Reports that a major DNA home testing kit provider had given millions of its customer profiles over to the F.B.I. (without notification of such a possibility) points out just one way genetic data might be used that isn’t about tracing family roots.
The user agreement at another DNA analysis firm opens the door wide: it states that users (those who give up a sample of their genetic code) grant to the company “a royalty-free, worldwide, sub-licensable, transferable license to host, transfer, process, analyze, distribute, and communicate your Genetic Information for the purposes of providing you products and services.”
Those giving away their DNA to such testing firms will also be asked to provide even more data: one testing firm asks for self-reported content about medical and family history, personal traits and ethnicity, illnesses or diseases suffered.
Some users build online profiles about themselves and their genetic data, and they may upload text, pictures, videos and messages – all of which will be available to the testing company (which also conducts fairly standard web tracking activities such as storing IP addresses, browser preferences, click tracks and page visits).
Growing privacy concerns also surround the genetic testing sector: reports, such as of a data breach at a genetic testing company where a large number of accounts were hacked, as well as at a third-party financial and accounting firm associated with one of the genetic testers, are increasing.

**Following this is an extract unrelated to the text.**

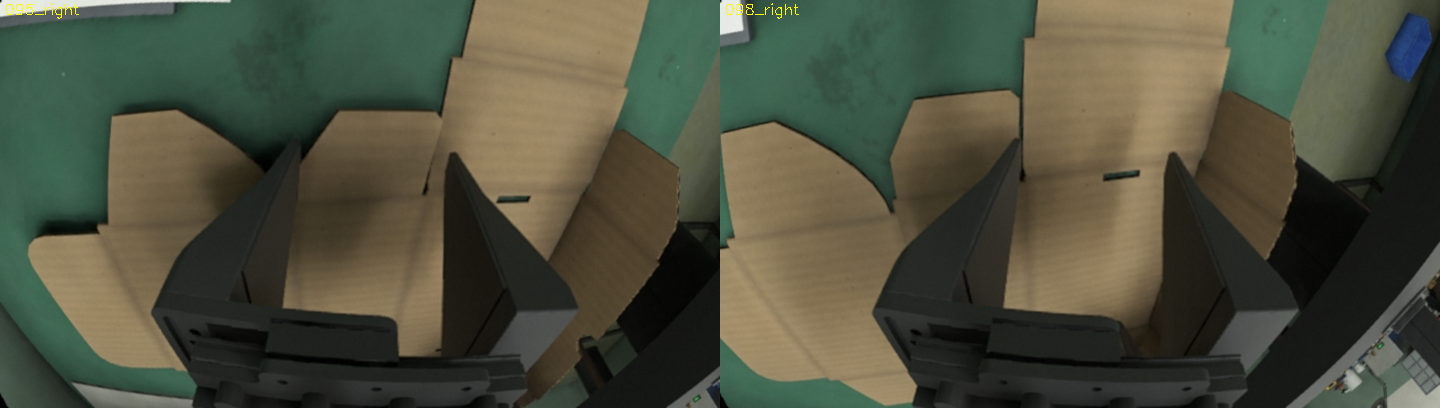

In Canada, it is a particular concern that none of the major privacy laws here (not PIPEDA, the nation’s privacy act; not ARPPI, the Quebec private sector privacy law; not PHIPA, Ontario’s health data protection statute) specifically refer to genetic material as personal information, and therefore the protections those laws offer are not applicable – yet.
As group calling itself the Canadian Coalition for Genetic Fairness may be able to help.
It says all Canadians are at risk from the availability of genetic information about them. It wants to help industry, government and the public explore policy options aimed at mitigating, preventing or prohibiting the use of genetic information in inappropriate ways, such as assessments and decisions related to employment and insurance.
The Coalition points out that Canada’s 2017 Genetic Non-Discrimination Act does prohibit the collection, use, and disclosure of an individual’s genetic test results without their written consent. Fines of up to a million dollars or imprisonment for five years could result.
That’s a lot to give up – but it hardly seems to balance out with the value of our friends, our faces or our genetic identity.